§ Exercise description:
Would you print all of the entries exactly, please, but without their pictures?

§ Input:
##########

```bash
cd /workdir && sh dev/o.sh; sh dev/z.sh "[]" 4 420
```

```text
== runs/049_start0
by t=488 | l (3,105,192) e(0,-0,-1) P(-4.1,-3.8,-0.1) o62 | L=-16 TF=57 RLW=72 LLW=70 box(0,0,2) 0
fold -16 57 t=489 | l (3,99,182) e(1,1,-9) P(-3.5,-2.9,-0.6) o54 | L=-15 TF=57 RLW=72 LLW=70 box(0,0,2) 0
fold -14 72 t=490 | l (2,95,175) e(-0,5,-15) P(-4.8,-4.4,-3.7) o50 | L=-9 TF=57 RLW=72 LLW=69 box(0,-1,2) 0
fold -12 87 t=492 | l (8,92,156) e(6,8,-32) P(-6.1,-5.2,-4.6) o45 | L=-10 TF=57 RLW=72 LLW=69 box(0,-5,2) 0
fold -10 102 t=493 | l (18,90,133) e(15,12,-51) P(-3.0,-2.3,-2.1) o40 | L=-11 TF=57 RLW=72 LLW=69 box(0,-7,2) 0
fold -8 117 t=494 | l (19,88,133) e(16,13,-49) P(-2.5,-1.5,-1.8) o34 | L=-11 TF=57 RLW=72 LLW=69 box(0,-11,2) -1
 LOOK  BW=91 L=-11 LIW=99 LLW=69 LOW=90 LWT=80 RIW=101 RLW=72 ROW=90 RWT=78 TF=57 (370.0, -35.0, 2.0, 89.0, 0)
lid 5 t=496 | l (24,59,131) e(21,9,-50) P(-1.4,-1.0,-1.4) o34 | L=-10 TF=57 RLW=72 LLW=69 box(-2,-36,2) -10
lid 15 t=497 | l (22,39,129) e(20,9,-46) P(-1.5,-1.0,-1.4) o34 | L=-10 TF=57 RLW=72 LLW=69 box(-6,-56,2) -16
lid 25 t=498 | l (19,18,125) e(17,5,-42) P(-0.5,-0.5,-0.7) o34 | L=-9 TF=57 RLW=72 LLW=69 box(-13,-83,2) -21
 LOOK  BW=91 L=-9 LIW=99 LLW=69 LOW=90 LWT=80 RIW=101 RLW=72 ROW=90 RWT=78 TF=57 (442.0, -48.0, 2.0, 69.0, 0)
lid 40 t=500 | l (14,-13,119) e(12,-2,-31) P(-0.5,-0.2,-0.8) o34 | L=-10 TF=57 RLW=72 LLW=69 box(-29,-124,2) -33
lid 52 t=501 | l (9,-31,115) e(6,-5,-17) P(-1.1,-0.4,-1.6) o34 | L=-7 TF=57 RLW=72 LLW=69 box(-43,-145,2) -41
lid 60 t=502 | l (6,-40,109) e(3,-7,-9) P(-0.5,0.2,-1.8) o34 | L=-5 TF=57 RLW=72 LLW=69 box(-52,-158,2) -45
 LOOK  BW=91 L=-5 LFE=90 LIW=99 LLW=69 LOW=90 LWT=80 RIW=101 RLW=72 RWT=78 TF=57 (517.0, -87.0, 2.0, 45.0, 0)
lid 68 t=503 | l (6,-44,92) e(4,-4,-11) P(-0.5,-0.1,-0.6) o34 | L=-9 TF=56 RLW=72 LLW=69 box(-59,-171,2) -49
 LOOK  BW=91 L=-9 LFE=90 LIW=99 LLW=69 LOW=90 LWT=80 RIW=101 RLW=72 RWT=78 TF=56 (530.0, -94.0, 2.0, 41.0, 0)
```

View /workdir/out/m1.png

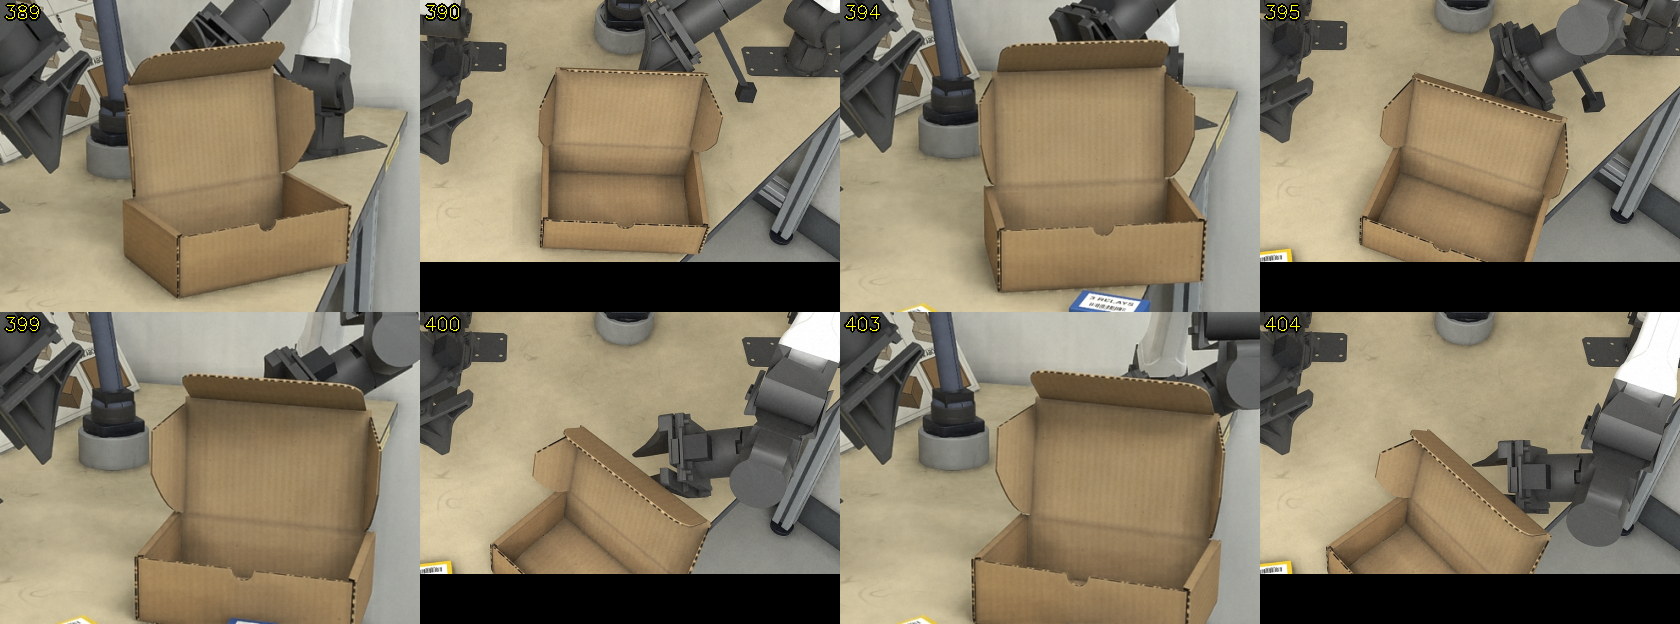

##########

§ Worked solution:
```bash
cd /workdir && sh dev/o.sh; sh dev/z.sh "[]" 4 420
```

```text
== runs/049_start0
by t=488 | l (3,105,192) e(0,-0,-1) P(-4.1,-3.8,-0.1) o62 | L=-16 TF=57 RLW=72 LLW=70 box(0,0,2) 0
fold -16 57 t=489 | l (3,99,182) e(1,1,-9) P(-3.5,-2.9,-0.6) o54 | L=-15 TF=57 RLW=72 LLW=70 box(0,0,2) 0
fold -14 72 t=490 | l (2,95,175) e(-0,5,-15) P(-4.8,-4.4,-3.7) o50 | L=-9 TF=57 RLW=72 LLW=69 box(0,-1,2) 0
fold -12 87 t=492 | l (8,92,156) e(6,8,-32) P(-6.1,-5.2,-4.6) o45 | L=-10 TF=57 RLW=72 LLW=69 box(0,-5,2) 0
fold -10 102 t=493 | l (18,90,133) e(15,12,-51) P(-3.0,-2.3,-2.1) o40 | L=-11 TF=57 RLW=72 LLW=69 box(0,-7,2) 0
fold -8 117 t=494 | l (19,88,133) e(16,13,-49) P(-2.5,-1.5,-1.8) o34 | L=-11 TF=57 RLW=72 LLW=69 box(0,-11,2) -1
 LOOK  BW=91 L=-11 LIW=99 LLW=69 LOW=90 LWT=80 RIW=101 RLW=72 ROW=90 RWT=78 TF=57 (370.0, -35.0, 2.0, 89.0, 0)
lid 5 t=496 | l (24,59,131) e(21,9,-50) P(-1.4,-1.0,-1.4) o34 | L=-10 TF=57 RLW=72 LLW=69 box(-2,-36,2) -10
lid 15 t=497 | l (22,39,129) e(20,9,-46) P(-1.5,-1.0,-1.4) o34 | L=-10 TF=57 RLW=72 LLW=69 box(-6,-56,2) -16
lid 25 t=498 | l (19,18,125) e(17,5,-42) P(-0.5,-0.5,-0.7) o34 | L=-9 TF=57 RLW=72 LLW=69 box(-13,-83,2) -21
 LOOK  BW=91 L=-9 LIW=99 LLW=69 LOW=90 LWT=80 RIW=101 RLW=72 ROW=90 RWT=78 TF=57 (442.0, -48.0, 2.0, 69.0, 0)
lid 40 t=500 | l (14,-13,119) e(12,-2,-31) P(-0.5,-0.2,-0.8) o34 | L=-10 TF=57 RLW=72 LLW=69 box(-29,-124,2) -33
lid 52 t=501 | l (9,-31,115) e(6,-5,-17) P(-1.1,-0.4,-1.6) o34 | L=-7 TF=57 RLW=72 LLW=69 box(-43,-145,2) -41
lid 60 t=502 | l (6,-40,109) e(3,-7,-9) P(-0.5,0.2,-1.8) o34 | L=-5 TF=57 RLW=72 LLW=69 box(-52,-158,2) -45
 LOOK  BW=91 L=-5 LFE=90 LIW=99 LLW=69 LOW=90 LWT=80 RIW=101 RLW=72 RWT=78 TF=57 (517.0, -87.0, 2.0, 45.0, 0)
lid 68 t=503 | l (6,-44,92) e(4,-4,-11) P(-0.5,-0.1,-0.6) o34 | L=-9 TF=56 RLW=72 LLW=69 box(-59,-171,2) -49
 LOOK  BW=91 L=-9 LFE=90 LIW=99 LLW=69 LOW=90 LWT=80 RIW=101 RLW=72 RWT=78 TF=56 (530.0, -94.0, 2.0, 41.0, 0)
```

View /workdir/out/m1.png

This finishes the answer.